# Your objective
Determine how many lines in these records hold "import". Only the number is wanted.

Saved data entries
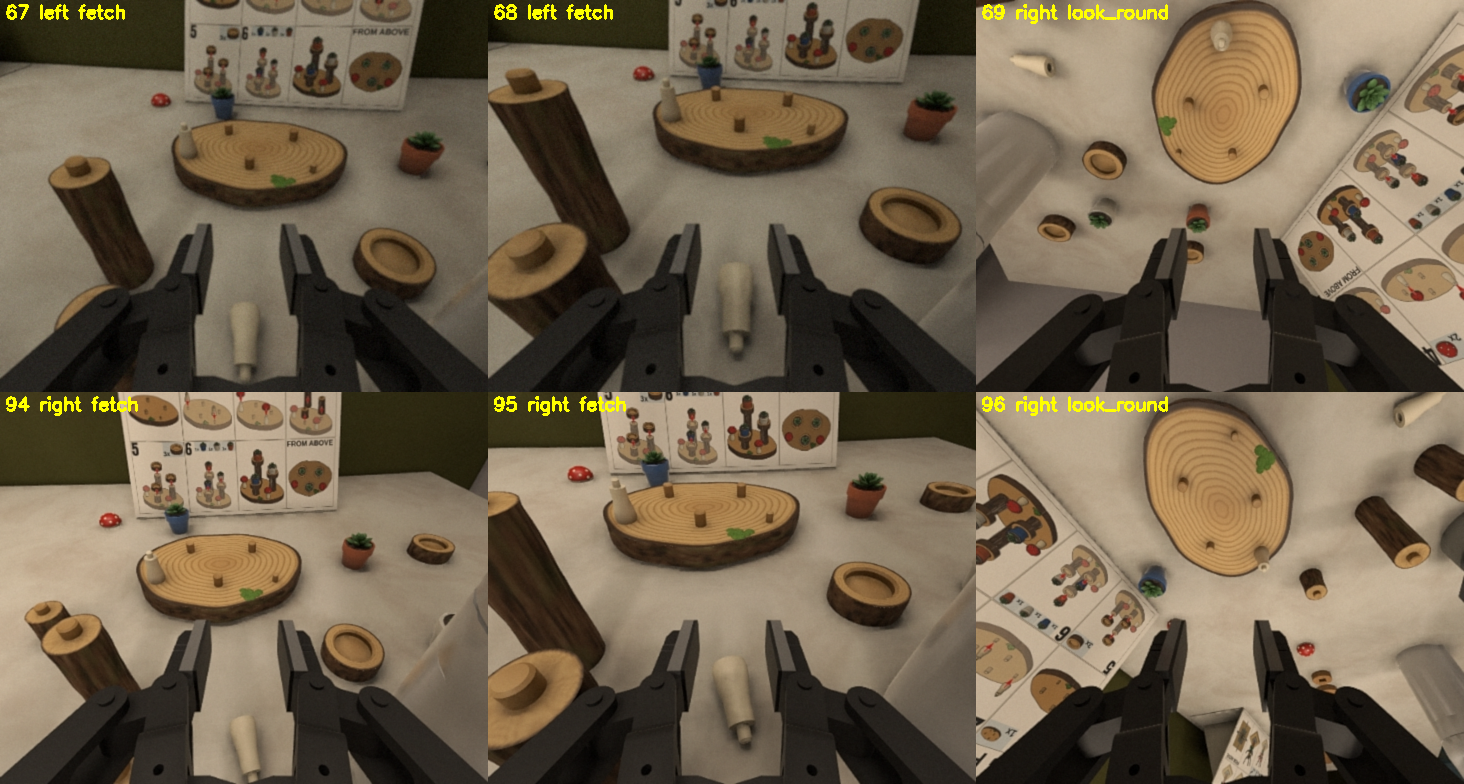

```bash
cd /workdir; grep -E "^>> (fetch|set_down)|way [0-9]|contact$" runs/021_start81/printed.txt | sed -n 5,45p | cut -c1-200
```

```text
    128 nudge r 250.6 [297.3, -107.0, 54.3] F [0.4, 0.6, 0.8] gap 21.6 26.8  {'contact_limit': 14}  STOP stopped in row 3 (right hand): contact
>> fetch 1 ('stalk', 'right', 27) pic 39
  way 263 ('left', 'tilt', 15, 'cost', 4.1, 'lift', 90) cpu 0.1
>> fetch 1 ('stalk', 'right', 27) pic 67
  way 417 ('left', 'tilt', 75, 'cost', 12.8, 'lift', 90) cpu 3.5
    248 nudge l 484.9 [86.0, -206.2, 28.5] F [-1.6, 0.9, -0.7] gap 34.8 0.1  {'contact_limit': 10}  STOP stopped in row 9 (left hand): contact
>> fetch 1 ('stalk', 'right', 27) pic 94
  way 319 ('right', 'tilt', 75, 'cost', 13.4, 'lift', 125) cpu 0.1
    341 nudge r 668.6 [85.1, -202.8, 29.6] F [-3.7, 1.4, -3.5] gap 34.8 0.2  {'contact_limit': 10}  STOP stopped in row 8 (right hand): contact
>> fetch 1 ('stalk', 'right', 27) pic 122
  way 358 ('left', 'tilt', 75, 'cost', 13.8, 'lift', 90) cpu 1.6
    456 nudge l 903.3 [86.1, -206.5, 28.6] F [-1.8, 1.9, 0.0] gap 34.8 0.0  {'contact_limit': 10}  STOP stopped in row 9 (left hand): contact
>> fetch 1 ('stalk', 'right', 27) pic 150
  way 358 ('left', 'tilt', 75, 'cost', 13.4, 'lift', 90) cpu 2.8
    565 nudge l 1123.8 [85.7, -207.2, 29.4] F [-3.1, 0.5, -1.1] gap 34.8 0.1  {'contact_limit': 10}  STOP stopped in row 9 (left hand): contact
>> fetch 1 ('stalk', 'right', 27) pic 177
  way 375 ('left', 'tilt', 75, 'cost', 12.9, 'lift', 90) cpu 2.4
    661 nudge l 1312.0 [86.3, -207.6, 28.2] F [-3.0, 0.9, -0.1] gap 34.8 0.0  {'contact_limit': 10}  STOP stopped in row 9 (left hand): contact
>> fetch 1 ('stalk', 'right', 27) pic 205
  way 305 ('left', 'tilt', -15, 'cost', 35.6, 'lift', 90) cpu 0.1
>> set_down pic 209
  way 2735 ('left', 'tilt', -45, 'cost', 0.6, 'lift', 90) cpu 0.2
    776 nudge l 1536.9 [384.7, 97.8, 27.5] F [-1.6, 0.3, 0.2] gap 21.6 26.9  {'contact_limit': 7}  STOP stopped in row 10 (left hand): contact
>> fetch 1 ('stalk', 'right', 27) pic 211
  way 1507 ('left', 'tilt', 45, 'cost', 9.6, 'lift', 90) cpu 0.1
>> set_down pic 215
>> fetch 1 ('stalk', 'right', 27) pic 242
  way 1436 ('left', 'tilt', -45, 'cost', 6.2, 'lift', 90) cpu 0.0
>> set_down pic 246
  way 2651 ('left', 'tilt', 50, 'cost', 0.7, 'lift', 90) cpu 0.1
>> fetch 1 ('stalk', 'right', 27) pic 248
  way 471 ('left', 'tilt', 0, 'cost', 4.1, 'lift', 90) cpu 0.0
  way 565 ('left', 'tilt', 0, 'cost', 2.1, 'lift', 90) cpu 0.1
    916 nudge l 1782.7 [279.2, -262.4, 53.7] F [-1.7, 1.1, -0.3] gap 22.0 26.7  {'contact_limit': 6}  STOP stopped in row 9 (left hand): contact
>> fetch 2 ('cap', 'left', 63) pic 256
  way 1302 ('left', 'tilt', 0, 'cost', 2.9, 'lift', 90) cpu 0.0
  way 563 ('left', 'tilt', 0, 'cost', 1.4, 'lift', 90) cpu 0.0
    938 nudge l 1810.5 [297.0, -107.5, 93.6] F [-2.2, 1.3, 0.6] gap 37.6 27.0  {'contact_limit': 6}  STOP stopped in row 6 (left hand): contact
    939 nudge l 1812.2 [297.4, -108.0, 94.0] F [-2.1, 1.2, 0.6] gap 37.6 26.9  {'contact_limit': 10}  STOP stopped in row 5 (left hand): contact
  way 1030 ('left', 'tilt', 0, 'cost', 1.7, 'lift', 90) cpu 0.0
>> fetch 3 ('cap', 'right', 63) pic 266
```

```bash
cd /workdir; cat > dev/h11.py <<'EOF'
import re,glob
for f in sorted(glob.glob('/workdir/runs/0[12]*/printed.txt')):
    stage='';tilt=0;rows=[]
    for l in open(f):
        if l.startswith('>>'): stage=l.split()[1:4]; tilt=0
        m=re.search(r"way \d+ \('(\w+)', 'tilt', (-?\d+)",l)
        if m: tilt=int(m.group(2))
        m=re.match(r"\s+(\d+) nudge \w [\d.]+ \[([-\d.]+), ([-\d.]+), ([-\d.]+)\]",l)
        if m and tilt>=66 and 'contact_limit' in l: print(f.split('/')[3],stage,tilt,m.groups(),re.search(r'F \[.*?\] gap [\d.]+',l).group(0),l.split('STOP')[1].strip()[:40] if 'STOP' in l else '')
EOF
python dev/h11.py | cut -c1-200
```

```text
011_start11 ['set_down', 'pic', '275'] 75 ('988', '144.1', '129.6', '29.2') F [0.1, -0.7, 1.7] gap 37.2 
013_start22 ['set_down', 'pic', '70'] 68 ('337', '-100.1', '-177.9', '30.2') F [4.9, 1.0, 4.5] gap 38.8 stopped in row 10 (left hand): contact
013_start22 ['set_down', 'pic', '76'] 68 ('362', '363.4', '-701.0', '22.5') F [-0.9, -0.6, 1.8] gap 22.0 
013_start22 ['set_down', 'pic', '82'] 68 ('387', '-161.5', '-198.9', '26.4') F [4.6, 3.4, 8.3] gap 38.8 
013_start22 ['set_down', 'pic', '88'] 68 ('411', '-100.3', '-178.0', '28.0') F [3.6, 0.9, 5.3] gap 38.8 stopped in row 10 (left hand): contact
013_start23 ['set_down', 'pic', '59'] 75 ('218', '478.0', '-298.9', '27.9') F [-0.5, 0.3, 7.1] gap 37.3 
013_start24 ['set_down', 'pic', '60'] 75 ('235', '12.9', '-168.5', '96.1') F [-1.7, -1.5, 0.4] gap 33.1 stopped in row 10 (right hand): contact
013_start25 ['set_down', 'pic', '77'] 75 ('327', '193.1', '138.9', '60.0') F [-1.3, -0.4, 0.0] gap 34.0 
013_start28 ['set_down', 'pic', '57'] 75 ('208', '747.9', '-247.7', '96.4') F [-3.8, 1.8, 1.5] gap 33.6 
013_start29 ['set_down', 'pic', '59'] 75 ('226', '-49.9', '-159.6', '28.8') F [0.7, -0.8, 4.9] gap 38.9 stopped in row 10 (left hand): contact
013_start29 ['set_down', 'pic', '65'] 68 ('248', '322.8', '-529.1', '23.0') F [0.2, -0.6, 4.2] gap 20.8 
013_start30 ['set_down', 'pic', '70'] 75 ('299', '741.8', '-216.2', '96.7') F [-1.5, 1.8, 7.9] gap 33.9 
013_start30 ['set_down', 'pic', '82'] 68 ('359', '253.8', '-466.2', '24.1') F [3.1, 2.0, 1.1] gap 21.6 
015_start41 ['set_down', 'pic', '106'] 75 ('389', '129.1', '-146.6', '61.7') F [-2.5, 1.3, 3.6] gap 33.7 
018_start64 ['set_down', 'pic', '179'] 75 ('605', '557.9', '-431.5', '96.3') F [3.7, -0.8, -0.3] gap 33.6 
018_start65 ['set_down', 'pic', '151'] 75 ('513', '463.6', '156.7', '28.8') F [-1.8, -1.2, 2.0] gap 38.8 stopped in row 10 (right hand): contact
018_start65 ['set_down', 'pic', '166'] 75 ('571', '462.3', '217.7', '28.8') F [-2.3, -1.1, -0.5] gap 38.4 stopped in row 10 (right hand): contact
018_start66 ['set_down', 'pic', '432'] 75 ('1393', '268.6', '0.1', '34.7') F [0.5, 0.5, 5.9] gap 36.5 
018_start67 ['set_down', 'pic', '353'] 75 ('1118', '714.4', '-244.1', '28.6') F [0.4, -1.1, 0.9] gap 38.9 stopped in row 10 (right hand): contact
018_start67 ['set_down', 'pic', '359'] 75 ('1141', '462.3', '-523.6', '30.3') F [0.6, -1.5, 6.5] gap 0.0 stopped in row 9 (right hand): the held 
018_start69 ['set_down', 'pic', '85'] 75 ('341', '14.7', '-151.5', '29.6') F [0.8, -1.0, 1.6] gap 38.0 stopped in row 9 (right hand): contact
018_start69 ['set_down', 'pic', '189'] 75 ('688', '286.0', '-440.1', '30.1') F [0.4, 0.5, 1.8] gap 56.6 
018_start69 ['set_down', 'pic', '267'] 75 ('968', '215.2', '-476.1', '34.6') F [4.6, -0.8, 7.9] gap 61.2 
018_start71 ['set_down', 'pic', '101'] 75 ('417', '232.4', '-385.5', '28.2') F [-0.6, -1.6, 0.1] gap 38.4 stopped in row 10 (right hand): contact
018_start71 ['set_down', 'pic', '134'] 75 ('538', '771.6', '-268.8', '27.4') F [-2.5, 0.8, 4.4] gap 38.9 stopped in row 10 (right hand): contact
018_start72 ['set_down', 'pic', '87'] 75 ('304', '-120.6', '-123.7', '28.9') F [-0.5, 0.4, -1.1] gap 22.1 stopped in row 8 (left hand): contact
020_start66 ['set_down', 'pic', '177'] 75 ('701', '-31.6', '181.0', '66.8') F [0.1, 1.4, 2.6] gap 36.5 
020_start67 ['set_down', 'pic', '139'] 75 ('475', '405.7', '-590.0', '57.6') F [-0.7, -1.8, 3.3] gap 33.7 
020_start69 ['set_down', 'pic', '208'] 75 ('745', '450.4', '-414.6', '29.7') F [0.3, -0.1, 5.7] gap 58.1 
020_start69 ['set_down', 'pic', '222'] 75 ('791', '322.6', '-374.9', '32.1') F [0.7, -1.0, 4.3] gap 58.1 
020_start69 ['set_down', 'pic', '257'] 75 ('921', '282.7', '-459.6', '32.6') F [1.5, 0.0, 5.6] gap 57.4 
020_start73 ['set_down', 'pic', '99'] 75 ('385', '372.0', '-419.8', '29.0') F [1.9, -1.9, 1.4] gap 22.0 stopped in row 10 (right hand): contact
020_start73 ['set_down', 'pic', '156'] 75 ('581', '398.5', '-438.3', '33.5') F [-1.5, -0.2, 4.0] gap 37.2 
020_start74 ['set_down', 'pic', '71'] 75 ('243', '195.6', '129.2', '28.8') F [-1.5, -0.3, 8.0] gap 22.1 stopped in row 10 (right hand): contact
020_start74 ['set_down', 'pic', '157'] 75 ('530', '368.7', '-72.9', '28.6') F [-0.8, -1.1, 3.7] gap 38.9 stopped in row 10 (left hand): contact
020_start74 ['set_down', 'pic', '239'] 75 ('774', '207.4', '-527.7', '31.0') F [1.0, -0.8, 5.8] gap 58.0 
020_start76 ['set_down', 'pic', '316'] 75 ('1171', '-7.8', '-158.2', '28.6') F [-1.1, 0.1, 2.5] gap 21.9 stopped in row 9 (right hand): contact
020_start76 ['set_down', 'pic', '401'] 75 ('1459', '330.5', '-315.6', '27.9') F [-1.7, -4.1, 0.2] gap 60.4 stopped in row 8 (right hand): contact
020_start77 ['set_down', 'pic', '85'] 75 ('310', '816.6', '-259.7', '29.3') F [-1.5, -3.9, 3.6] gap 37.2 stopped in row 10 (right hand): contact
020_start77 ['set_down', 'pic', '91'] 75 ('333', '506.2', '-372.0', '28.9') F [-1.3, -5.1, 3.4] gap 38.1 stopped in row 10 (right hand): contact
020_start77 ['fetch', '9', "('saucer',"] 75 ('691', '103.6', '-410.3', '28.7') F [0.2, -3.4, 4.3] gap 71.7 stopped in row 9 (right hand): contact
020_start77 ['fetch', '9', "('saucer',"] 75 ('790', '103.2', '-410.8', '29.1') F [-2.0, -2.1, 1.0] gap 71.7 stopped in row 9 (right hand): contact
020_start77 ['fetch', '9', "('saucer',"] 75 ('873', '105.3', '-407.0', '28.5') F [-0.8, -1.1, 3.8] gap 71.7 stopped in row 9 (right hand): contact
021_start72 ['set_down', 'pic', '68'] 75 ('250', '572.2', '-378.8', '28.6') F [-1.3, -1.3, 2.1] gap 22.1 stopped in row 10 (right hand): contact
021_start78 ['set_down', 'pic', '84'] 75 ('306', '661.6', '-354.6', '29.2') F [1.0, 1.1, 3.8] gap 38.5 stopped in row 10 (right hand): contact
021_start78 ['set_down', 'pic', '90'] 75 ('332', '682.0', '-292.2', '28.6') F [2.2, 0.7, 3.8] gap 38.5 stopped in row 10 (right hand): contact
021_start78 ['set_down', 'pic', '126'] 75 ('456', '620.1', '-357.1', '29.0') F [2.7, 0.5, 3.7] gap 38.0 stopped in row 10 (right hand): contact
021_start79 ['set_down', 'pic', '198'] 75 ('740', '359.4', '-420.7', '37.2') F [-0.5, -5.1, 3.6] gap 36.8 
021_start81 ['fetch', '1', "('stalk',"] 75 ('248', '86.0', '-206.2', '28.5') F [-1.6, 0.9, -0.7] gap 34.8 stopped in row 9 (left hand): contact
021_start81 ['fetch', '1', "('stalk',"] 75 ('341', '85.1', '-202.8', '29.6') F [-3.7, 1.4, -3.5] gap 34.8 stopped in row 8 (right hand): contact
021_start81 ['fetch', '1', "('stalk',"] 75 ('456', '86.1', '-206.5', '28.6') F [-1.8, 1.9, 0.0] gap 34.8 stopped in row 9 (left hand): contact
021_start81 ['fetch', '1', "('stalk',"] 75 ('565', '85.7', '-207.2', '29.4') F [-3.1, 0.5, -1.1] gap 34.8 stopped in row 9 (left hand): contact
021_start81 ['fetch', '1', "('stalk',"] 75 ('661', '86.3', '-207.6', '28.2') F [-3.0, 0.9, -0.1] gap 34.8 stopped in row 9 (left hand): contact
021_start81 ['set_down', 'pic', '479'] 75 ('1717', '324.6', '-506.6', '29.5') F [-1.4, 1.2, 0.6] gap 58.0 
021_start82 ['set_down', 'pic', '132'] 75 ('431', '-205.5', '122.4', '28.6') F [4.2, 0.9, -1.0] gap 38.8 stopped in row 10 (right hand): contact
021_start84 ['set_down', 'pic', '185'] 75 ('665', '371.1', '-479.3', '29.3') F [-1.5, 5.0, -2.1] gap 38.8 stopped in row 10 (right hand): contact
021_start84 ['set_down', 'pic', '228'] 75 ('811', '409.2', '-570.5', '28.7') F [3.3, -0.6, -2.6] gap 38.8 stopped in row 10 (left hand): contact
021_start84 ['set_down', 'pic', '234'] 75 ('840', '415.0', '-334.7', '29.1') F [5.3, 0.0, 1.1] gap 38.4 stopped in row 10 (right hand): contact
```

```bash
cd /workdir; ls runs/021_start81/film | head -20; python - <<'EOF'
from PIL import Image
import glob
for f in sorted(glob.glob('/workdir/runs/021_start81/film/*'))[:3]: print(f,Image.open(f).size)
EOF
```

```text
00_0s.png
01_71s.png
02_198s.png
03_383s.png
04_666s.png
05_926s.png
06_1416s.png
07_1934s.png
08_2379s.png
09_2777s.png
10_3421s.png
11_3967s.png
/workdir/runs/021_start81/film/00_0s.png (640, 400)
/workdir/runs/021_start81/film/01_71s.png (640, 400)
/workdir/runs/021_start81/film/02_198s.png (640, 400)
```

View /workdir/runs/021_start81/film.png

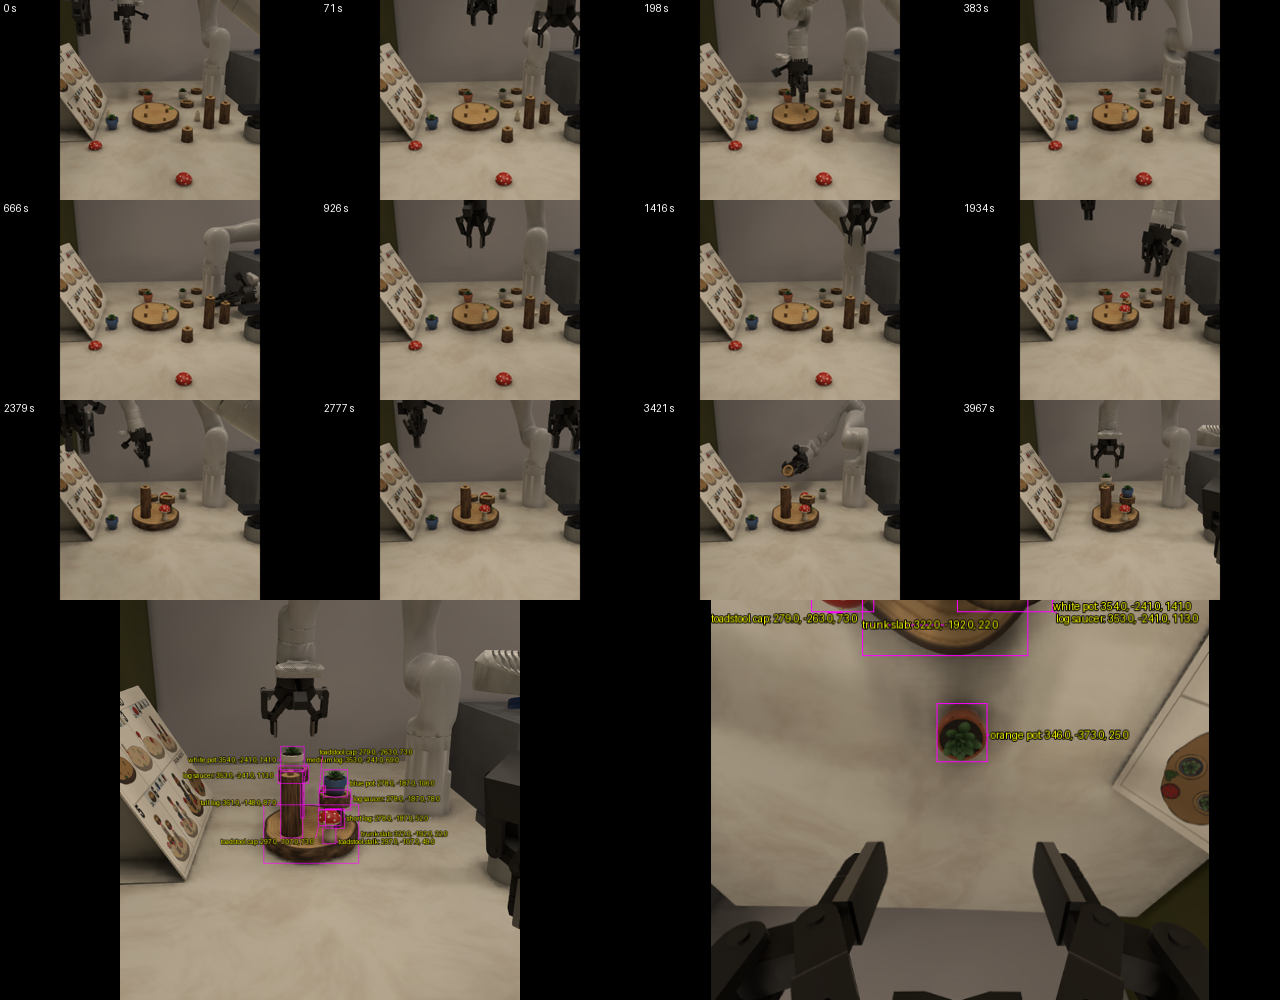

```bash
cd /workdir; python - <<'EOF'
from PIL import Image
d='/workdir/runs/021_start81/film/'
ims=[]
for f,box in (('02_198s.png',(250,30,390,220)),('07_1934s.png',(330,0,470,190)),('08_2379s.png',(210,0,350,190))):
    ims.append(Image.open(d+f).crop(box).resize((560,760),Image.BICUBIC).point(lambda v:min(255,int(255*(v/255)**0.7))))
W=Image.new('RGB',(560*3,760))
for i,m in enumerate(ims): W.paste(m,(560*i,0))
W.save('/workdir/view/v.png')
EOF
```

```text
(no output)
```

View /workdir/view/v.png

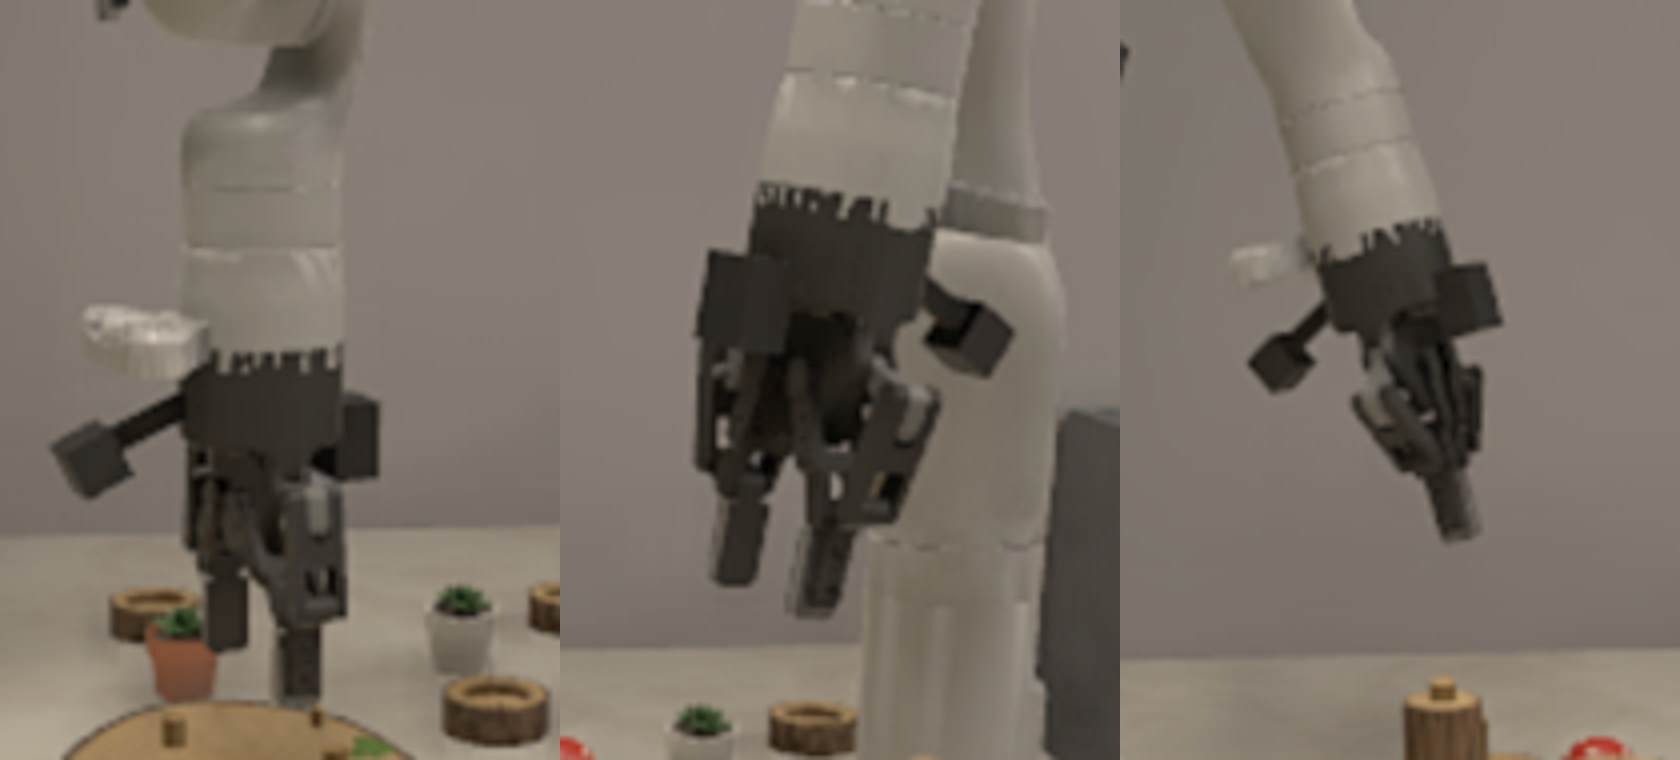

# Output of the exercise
4